Life at 30,000 feet

Lambert has an excellent post up on Obama, food policy and words vs deeds. While it may appear that Obama is giving us some reason to hope (there’s that word again), Lambert points out why we must not abandon a critical eye when it comes to evaluating Obama’s actual policies.  Lambert is troubled that while Obama cites progressive points of view, he often uses them as booster rockets to throw him into the stratosphere where policy loses to platitudes.  Citing Obama’s response to Michael Pollan’s letter on U.S. food policy, Lambert notes:

Yep. It would have been excellent had Obama gone on to actually advocate some food policies — there’s that pesky demand for detail, again — but instead Obama soars up to the 30,000 foot level:

[OBAMA] That’s just one sector of the economy. You think about the same thing is true on transportation. The same thing is true on how we construct our buildings. The same is true across the board.

But wait. Before we look at what’s true across the board, there’s a key policy issue on food about which Obama is silent. Bradford Plumer:

[N]ote what’s missing: Our agricultural system’s also built on artificial subsidies for overproduction that, at this point, do far more harm than good. The very subsidies that Obama… still supports. So, uh, maybe it’s time to stop snuggling up to King Corn.

Meaning: It’s difficult to see how the country will get from point A (petrofood) to point B (Pollan’s sun food) if we continue, through subsidies to industrialized agriculture, to base our diet on corn syrup, the SUV of plants. That’s why it’s worse than useless to say OMG He “READ THE ARTICLE. And COMMENTED ON IT!”; the real question is how Obama will take action based on his reading, in concrete policy terms*.

Futhermore, when all we’ve got to go on is Obama’s legislative record and statements, we must not give in to the urge to bury our heads in the sand and hope for the best. Lambert gives an excellent yardstick for measuring Obama.

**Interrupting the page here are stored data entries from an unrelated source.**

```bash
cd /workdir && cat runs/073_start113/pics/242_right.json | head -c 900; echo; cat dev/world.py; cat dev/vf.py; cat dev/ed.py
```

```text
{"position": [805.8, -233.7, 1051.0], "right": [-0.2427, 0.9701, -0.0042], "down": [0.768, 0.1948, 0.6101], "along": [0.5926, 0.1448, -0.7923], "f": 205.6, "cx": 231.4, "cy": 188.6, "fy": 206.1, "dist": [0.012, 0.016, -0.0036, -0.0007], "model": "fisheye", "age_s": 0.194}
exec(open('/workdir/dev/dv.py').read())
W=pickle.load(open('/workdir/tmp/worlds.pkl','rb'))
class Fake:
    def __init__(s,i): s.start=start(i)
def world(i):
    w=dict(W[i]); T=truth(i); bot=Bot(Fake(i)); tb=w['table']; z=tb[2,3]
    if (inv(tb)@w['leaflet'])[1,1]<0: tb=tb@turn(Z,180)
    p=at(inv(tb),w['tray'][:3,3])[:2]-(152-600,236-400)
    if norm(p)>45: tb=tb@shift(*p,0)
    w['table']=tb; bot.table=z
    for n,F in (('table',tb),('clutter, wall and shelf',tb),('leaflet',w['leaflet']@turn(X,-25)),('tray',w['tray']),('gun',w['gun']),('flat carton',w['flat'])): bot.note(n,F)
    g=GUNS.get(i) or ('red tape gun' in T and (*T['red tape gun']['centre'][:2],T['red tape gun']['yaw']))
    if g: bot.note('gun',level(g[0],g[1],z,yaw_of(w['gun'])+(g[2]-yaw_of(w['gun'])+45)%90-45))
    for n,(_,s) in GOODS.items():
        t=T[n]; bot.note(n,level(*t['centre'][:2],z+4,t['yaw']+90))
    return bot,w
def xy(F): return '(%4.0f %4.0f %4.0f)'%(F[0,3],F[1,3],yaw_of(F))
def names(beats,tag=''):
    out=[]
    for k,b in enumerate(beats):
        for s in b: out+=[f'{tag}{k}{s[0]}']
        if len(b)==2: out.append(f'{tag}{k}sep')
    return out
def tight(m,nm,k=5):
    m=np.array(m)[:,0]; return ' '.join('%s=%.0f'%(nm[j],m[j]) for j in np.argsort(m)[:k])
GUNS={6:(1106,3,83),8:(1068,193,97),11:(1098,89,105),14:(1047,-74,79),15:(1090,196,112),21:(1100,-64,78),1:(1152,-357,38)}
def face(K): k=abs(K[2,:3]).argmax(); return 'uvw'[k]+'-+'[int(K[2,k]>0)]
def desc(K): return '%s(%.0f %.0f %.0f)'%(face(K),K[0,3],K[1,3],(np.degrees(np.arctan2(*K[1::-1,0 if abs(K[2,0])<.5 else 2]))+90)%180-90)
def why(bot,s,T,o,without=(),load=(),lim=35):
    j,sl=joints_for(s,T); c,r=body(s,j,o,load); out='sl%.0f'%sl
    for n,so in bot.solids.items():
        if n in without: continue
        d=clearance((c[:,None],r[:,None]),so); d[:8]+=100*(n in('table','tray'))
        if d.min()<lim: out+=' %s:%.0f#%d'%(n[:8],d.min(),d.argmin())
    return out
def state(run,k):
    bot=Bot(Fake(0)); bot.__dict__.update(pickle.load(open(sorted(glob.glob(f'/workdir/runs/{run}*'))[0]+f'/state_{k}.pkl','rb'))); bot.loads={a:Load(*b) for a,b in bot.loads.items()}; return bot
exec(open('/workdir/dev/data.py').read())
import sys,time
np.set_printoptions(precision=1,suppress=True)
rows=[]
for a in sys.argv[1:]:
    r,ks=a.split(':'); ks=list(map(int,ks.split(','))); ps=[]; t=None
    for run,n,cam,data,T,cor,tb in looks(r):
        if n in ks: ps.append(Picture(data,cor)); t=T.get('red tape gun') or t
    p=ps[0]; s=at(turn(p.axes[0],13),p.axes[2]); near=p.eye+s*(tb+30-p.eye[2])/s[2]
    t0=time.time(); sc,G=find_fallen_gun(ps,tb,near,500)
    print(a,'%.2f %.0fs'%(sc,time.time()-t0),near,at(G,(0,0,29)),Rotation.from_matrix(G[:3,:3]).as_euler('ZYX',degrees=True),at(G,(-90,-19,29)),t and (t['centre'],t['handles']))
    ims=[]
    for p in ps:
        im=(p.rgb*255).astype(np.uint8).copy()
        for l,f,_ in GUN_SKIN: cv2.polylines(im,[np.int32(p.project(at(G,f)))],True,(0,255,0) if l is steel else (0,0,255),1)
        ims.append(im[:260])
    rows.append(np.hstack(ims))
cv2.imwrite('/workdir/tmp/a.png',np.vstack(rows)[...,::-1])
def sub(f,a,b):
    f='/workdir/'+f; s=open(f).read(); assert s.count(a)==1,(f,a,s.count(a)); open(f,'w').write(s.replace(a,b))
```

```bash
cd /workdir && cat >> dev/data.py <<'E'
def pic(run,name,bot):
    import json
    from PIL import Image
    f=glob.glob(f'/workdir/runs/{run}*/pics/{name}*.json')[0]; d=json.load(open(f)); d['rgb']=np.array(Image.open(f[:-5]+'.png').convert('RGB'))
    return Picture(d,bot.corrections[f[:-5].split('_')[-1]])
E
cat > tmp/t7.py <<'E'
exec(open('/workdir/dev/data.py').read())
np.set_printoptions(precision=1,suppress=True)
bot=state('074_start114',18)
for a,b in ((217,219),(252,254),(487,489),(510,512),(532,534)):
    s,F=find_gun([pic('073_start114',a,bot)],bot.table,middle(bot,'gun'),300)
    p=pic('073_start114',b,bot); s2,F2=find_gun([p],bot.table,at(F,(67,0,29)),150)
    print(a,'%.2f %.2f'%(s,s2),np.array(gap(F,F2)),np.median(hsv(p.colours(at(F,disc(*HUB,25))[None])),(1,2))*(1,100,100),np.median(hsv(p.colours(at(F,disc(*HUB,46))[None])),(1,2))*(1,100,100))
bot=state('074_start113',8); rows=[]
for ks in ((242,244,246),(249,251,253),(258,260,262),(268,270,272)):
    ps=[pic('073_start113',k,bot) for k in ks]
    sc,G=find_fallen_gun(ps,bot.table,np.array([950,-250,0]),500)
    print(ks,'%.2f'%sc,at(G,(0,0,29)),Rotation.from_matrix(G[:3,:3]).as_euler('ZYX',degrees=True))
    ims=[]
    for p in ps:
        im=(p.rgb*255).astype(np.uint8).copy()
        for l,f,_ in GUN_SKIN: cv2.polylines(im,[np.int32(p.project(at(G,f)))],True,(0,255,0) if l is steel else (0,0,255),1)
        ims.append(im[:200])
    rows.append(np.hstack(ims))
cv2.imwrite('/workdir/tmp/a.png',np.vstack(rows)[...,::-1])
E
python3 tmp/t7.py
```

One way to look at the above interview — and to start thinking systematically about how to hold Obama accountable — would be to look for the commonalities and continuities between Bush and Obama, rather than the differences. That is, after all, what the Village is looking for, since it supported both candidates. You might then look at Bush and Obama as two iterations of the same package: Leader 0.9 and Leader 1.1***, say. And where Leader 0.9 was buggy and had, to be kind, usability issues, finally crashing disastrously, Leader 1.1 has a much spiffier interface and more robust engineering, while potentially including every working feature of Leader 0.9.

[...]

1. One potential critical tool is recognizing and calling out continuities between Bush (Leader 0.9) and Obama (Leader 1.1). We may feel — deeply hope — that there is no continuity; but feelings aren’t facts (and in any case, unity guarantees continuity).

2. A second potential critical tool is saying what’s left unsaid: For example, to bring matters round to food again, saying (a) that agricultural subsidies for corn are a key driver in our bad, not to say evil, food policies, and that (b) Obama is silent on the issue.

Works for me.

3 responses to this post.

  1. Posted by JeanLouise on November 30, 2008 at 6:12 pm

    Not to be a pessimist but I don’t think Obama will do a damn thing about petrofood. It will cost him money and votes and the people who care about the issue are like the women who vote for the Dems on Roe. Where else are they going to go?

  2. You know what DOESN’T work for me? Doing this now that Obama has been elected.

    Obama is absolutely laughing his *ss off at these people. Seriously. He does not care AT ALL about the fauxgressives who pushed him so hard without any critical thinking whatsoever.

    They are absolutely under that bus.

  3. You’ve got it madamab. Gawd…we tried to tell them.